In theory the Kazakh Soviet Socialist Republic (population 16.5 million in 1989) is a sovereign state that has freely joined the USSR federation. In reality Kazakhstan hitherto has been a constituent part of the USSR, which controls its foreign affairs, military formations, economic and commercial relations in a highly centralized fashion. Although the Soviet Constitution of 1977 allows Kazakhstan to elect its own legislative (Supreme Soviet), executive (Council of Ministers) and judiciary (Supreme Court), control is exercised by the centralized and Russian-dominated Communist Party of the Soviet Union (CPSU). As part of the USSR federation, Kazakhstan elects 11 deputies to the Council of Nationalities and 14 to the Council of the Union in the 542-member Supreme Soviet of the USSR (every five years).

The Constitution also allows each Union Republic to secede from the USSR, but the primacy of All-Union legislation effectively renders this right invalid. Similarly, the constitutional provision that all citizens of the USSR of different races and nationalities have equal rights has been severely compromised by the domination in the USSR of Slavic (essentially Russian) political, cultural and economic norms.

Recent developments in political, economic and social rights

The most obvious benefit to the Kazakhs of Soviet power has been the spread of literacy.
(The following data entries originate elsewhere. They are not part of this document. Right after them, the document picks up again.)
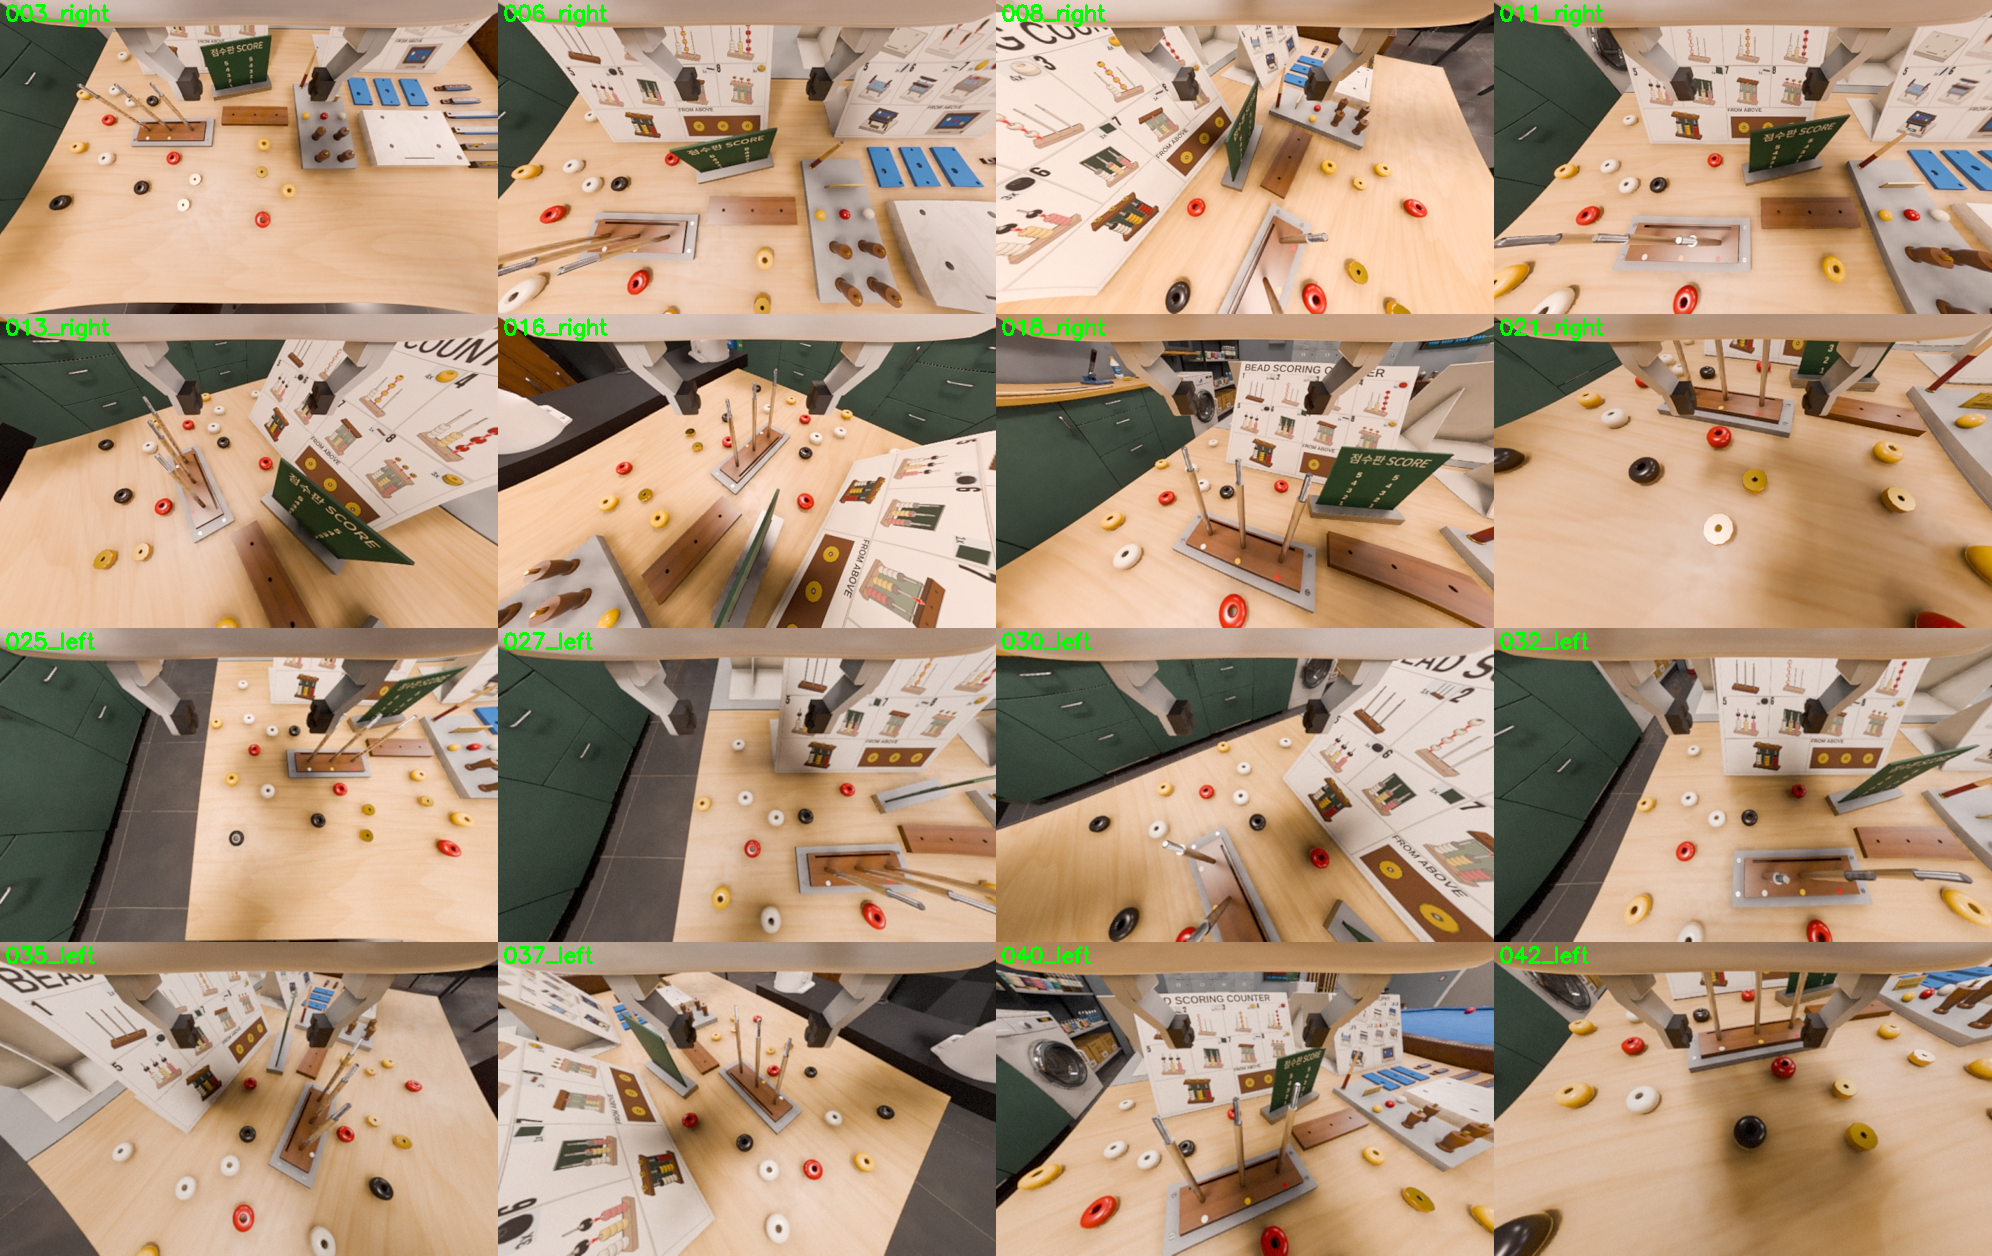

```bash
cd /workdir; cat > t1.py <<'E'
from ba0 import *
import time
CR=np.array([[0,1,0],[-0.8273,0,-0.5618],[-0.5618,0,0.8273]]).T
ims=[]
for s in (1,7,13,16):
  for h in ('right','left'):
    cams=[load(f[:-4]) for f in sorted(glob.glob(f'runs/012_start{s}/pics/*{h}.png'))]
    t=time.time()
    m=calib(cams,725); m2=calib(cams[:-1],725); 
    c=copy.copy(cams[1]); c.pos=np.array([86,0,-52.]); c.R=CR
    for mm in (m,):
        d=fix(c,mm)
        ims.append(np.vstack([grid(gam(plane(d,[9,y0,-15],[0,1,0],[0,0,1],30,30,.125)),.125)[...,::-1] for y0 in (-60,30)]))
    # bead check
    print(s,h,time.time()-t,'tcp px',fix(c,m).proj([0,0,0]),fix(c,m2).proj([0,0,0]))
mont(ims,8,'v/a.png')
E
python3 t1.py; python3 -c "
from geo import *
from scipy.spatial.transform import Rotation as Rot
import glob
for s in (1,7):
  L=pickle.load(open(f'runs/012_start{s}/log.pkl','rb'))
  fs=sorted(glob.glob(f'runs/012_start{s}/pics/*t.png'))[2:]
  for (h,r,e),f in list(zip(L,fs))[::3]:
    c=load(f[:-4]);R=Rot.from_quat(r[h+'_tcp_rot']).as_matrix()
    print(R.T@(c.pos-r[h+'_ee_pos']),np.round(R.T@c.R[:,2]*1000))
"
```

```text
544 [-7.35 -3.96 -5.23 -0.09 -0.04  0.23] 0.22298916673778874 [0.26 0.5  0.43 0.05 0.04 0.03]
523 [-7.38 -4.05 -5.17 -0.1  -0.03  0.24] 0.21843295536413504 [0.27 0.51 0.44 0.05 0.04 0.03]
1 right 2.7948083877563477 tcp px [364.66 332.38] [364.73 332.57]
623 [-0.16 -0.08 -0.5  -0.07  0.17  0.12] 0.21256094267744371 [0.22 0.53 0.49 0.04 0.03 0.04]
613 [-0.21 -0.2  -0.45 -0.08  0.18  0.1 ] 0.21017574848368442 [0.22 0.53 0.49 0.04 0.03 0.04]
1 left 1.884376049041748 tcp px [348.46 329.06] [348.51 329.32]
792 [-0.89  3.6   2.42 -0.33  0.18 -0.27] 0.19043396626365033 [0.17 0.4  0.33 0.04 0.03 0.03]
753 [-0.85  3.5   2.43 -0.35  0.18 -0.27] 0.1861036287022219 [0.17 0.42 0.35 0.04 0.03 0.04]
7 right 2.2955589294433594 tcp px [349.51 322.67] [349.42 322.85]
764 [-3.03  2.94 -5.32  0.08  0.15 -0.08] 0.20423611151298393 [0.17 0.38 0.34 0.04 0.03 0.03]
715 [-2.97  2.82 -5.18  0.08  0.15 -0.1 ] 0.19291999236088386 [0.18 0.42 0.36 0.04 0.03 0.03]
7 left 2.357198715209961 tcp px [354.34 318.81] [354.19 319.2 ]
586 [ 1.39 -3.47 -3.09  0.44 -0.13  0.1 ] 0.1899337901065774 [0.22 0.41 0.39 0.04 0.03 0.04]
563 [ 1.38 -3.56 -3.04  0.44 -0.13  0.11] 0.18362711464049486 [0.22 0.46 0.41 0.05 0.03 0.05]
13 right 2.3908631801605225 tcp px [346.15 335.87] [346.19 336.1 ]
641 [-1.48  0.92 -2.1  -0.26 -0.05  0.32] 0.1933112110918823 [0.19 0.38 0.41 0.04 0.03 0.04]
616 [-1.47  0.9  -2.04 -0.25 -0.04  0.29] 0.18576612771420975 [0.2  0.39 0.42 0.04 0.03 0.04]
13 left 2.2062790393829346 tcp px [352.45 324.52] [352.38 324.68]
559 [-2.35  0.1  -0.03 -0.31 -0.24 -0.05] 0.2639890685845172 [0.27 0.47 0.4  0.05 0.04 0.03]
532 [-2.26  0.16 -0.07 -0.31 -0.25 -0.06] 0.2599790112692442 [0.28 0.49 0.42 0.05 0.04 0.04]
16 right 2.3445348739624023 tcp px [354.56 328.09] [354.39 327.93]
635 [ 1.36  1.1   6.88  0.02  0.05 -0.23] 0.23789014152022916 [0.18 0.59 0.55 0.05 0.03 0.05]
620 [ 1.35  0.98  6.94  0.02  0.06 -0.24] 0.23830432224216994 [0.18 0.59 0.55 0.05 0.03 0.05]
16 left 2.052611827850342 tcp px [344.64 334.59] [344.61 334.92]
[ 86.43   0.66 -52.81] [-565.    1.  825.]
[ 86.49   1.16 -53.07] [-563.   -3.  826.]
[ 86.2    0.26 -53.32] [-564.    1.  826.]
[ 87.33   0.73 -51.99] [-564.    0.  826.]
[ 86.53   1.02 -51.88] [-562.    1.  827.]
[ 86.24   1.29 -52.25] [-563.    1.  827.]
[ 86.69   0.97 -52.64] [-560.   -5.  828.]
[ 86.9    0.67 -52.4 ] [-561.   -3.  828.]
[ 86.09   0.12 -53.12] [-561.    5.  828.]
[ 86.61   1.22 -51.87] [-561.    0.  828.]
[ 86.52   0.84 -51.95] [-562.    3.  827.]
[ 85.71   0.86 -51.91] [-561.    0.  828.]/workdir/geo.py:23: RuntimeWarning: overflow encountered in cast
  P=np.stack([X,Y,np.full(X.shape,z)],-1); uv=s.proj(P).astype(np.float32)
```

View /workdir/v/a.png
This has risen amongst the population in the nine to 49 age range from 8.1% in 1897 to 99.8% in 1979. However, there is little evidence of the long-advocated “drawing together” of Kazakh and Russian peoples. According to the 1979 census, only 131,000 (2%) of Kazakhs recognized Russian as their native language, although a further 52.3% claimed to speak it well. In contrast, only 353 out of the six million Russians in Kazakhstan (0.01%) named Kazakh as their native language and a mere 40,000 (0.66%) could speak it proficiently.
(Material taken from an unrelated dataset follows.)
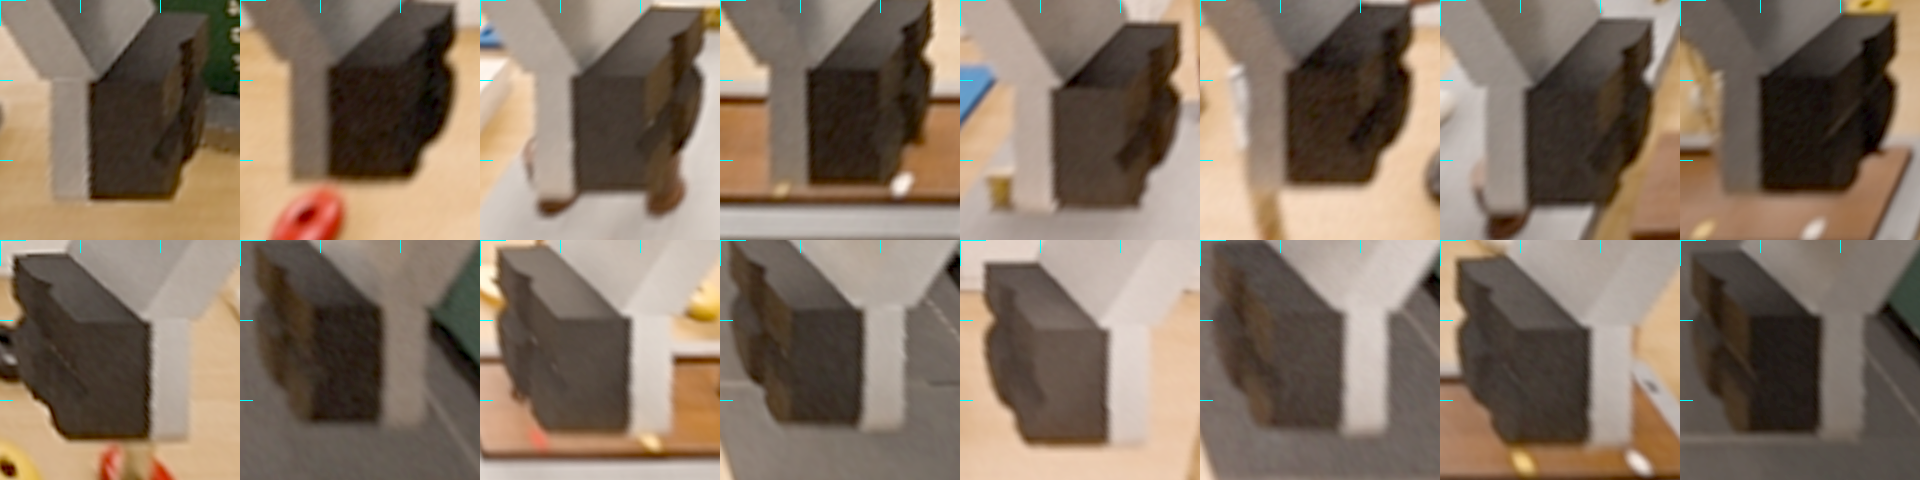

Although the Kazakhs have shown a greater propensity than their Turkic neighbours to migrate to Russia (500,000 or 7.9%), fully 91.9% of Kazakhs live in their native republic or Central Asia. Moreover, essentially all Kazakhs are Muslims and, together with their co-religionists of other Turkic nationalities, certainly already constitute a majority within the Republic. (The 1989 census will most probably reveal that the Kazakhs have overtaken the Russians as the most numerous nationality in Kazakhstan.)

The secularization of the Kazakh elite is reflected in the fact that there are almost as many Kazakhs (344,000 1982) in the CPSU as the far more numerous Uzbeks (411,000) although, at 1.9% of the overall membership, the Kazakhs are still under-represented. One of their number, Dinmukhamed Kunaev, served in the CPSU Politburo from 1972 until 1986 and his replacement by a Russian, Gennady Kolbin, sparked off ethnic violence in the capital, Alma Ata. Since then several senior Kazakh Party and state officials have been removed for corruption. In June 1989 there were serious clashes between Kazakhs and migrants from the Caucasus in the oil town of Novy Uzen on the Mangyshlak Peninsula, which resulted in five deaths and 50 injuries.

Minorities in Kazakhstan

Even if the Kazakhs have finally overtaken the Russians as the largest nationality in the Republic, Kazakhstan still has the biggest Russian population (6 million in 1979) outside the RSFSR and the Ukraine. The Russians tend to be concentrated in the Northern, Eastern and Central Regions, while the Kazakhs predominate in the South and West. Any attempts by the indigenous population to make Kazakh the official language of the Republic would clearly be resisted by the Russians who would claim that it is the lingua franca of all Soviet peoples.

The third largest national group in Kazakhstan are the Germans of whom there are 900,000 (6.1% 1979). The vast majority of these are Volga Germans deported from their autonomous republic in 1941 and still seeking to return to their homeland or, increasingly, to emigrate to West Germany. Another deported nationality in the Republic are the Koreans (92,000 or 0.6%) originally from the Soviet Far East.

There are also small minorities of Turkic Uigurs (148,000 or 1%) and Tibetan Dungans (22,500 or 0.2%) who have migrated from neighbouring China.